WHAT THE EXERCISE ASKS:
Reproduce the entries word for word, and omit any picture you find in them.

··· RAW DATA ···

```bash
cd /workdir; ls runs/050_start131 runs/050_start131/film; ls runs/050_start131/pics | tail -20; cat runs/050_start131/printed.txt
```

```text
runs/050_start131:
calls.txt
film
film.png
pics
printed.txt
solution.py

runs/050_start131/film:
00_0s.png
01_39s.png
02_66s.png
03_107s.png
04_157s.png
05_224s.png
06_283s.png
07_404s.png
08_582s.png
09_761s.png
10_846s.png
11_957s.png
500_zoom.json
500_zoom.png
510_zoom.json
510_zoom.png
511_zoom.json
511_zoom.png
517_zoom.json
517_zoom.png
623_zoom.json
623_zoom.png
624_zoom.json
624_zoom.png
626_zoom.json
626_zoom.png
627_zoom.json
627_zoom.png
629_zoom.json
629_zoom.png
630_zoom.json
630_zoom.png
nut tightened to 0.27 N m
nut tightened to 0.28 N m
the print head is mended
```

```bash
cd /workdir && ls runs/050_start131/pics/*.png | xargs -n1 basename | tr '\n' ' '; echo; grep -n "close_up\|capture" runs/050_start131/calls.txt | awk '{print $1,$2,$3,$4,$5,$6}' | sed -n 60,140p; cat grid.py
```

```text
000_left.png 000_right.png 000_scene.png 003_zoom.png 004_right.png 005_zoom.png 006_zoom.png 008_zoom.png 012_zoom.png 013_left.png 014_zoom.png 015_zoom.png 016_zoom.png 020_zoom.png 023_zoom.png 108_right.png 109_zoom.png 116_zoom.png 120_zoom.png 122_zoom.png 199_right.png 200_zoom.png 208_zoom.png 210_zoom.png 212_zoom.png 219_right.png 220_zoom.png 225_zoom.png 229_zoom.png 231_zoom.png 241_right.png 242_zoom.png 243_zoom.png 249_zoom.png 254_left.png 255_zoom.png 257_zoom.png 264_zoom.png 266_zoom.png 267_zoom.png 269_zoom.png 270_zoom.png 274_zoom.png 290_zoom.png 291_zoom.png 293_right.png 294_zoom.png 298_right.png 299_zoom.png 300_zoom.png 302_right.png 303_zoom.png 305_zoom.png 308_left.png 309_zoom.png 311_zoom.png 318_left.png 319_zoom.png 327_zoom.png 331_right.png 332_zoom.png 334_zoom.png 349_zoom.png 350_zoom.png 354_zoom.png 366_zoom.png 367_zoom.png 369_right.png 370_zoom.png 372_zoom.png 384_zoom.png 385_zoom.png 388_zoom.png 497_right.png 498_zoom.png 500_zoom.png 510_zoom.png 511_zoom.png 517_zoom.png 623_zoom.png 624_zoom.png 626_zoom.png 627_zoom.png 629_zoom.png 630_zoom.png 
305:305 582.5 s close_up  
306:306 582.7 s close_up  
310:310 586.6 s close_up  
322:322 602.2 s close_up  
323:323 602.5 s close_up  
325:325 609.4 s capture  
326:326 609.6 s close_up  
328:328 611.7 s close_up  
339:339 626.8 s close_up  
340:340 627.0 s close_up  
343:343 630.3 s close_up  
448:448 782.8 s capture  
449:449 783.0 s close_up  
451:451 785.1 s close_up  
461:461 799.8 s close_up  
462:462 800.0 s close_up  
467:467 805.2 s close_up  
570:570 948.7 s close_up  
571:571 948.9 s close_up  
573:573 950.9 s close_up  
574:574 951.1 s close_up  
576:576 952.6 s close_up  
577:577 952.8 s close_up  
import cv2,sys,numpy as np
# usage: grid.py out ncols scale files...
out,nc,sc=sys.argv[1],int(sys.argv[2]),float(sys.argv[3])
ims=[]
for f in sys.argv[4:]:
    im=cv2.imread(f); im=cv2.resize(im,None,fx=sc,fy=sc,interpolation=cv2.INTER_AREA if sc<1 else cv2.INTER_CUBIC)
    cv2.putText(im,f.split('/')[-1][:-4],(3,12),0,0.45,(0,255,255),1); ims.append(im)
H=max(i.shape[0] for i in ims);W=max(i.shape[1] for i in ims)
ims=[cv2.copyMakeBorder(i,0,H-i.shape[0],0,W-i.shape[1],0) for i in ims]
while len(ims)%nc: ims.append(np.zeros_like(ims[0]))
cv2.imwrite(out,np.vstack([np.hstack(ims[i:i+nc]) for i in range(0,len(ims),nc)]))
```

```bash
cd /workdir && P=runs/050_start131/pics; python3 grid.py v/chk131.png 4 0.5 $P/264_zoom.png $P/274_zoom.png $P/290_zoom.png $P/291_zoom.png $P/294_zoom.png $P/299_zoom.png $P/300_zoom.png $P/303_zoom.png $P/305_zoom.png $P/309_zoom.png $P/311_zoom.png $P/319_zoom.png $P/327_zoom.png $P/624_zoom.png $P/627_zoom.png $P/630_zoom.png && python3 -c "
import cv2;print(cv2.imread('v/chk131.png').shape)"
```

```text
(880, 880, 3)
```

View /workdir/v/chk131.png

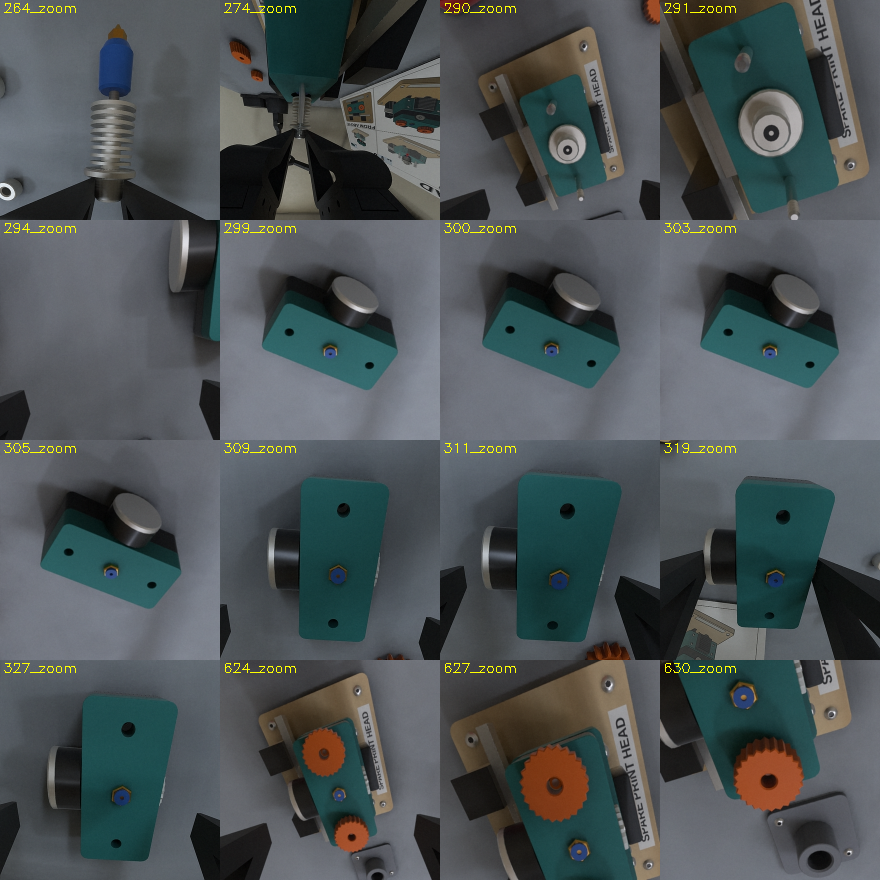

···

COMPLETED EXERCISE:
```bash
cd /workdir; ls runs/050_start131 runs/050_start131/film; ls runs/050_start131/pics | tail -20; cat runs/050_start131/printed.txt
```

```text
runs/050_start131:
calls.txt
film
film.png
pics
printed.txt
solution.py

runs/050_start131/film:
00_0s.png
01_39s.png
02_66s.png
03_107s.png
04_157s.png
05_224s.png
06_283s.png
07_404s.png
08_582s.png
09_761s.png
10_846s.png
11_957s.png
500_zoom.json
500_zoom.png
510_zoom.json
510_zoom.png
511_zoom.json
511_zoom.png
517_zoom.json
517_zoom.png
623_zoom.json
623_zoom.png
624_zoom.json
624_zoom.png
626_zoom.json
626_zoom.png
627_zoom.json
627_zoom.png
629_zoom.json
629_zoom.png
630_zoom.json
630_zoom.png
nut tightened to 0.27 N m
nut tightened to 0.28 N m
the print head is mended
```

```bash
cd /workdir && ls runs/050_start131/pics/*.png | xargs -n1 basename | tr '\n' ' '; echo; grep -n "close_up\|capture" runs/050_start131/calls.txt | awk '{print $1,$2,$3,$4,$5,$6}' | sed -n 60,140p; cat grid.py
```

```text
000_left.png 000_right.png 000_scene.png 003_zoom.png 004_right.png 005_zoom.png 006_zoom.png 008_zoom.png 012_zoom.png 013_left.png 014_zoom.png 015_zoom.png 016_zoom.png 020_zoom.png 023_zoom.png 108_right.png 109_zoom.png 116_zoom.png 120_zoom.png 122_zoom.png 199_right.png 200_zoom.png 208_zoom.png 210_zoom.png 212_zoom.png 219_right.png 220_zoom.png 225_zoom.png 229_zoom.png 231_zoom.png 241_right.png 242_zoom.png 243_zoom.png 249_zoom.png 254_left.png 255_zoom.png 257_zoom.png 264_zoom.png 266_zoom.png 267_zoom.png 269_zoom.png 270_zoom.png 274_zoom.png 290_zoom.png 291_zoom.png 293_right.png 294_zoom.png 298_right.png 299_zoom.png 300_zoom.png 302_right.png 303_zoom.png 305_zoom.png 308_left.png 309_zoom.png 311_zoom.png 318_left.png 319_zoom.png 327_zoom.png 331_right.png 332_zoom.png 334_zoom.png 349_zoom.png 350_zoom.png 354_zoom.png 366_zoom.png 367_zoom.png 369_right.png 370_zoom.png 372_zoom.png 384_zoom.png 385_zoom.png 388_zoom.png 497_right.png 498_zoom.png 500_zoom.png 510_zoom.png 511_zoom.png 517_zoom.png 623_zoom.png 624_zoom.png 626_zoom.png 627_zoom.png 629_zoom.png 630_zoom.png 
305:305 582.5 s close_up  
306:306 582.7 s close_up  
310:310 586.6 s close_up  
322:322 602.2 s close_up  
323:323 602.5 s close_up  
325:325 609.4 s capture  
326:326 609.6 s close_up  
328:328 611.7 s close_up  
339:339 626.8 s close_up  
340:340 627.0 s close_up  
343:343 630.3 s close_up  
448:448 782.8 s capture  
449:449 783.0 s close_up  
451:451 785.1 s close_up  
461:461 799.8 s close_up  
462:462 800.0 s close_up  
467:467 805.2 s close_up  
570:570 948.7 s close_up  
571:571 948.9 s close_up  
573:573 950.9 s close_up  
574:574 951.1 s close_up  
576:576 952.6 s close_up  
577:577 952.8 s close_up  
import cv2,sys,numpy as np
# usage: grid.py out ncols scale files...
out,nc,sc=sys.argv[1],int(sys.argv[2]),float(sys.argv[3])
ims=[]
for f in sys.argv[4:]:
    im=cv2.imread(f); im=cv2.resize(im,None,fx=sc,fy=sc,interpolation=cv2.INTER_AREA if sc<1 else cv2.INTER_CUBIC)
    cv2.putText(im,f.split('/')[-1][:-4],(3,12),0,0.45,(0,255,255),1); ims.append(im)
H=max(i.shape[0] for i in ims);W=max(i.shape[1] for i in ims)
ims=[cv2.copyMakeBorder(i,0,H-i.shape[0],0,W-i.shape[1],0) for i in ims]
while len(ims)%nc: ims.append(np.zeros_like(ims[0]))
cv2.imwrite(out,np.vstack([np.hstack(ims[i:i+nc]) for i in range(0,len(ims),nc)]))
```

```bash
cd /workdir && P=runs/050_start131/pics; python3 grid.py v/chk131.png 4 0.5 $P/264_zoom.png $P/274_zoom.png $P/290_zoom.png $P/291_zoom.png $P/294_zoom.png $P/299_zoom.png $P/300_zoom.png $P/303_zoom.png $P/305_zoom.png $P/309_zoom.png $P/311_zoom.png $P/319_zoom.png $P/327_zoom.png $P/624_zoom.png $P/627_zoom.png $P/630_zoom.png && python3 -c "
import cv2;print(cv2.imread('v/chk131.png').shape)"
```

```text
(880, 880, 3)
```

View /workdir/v/chk131.png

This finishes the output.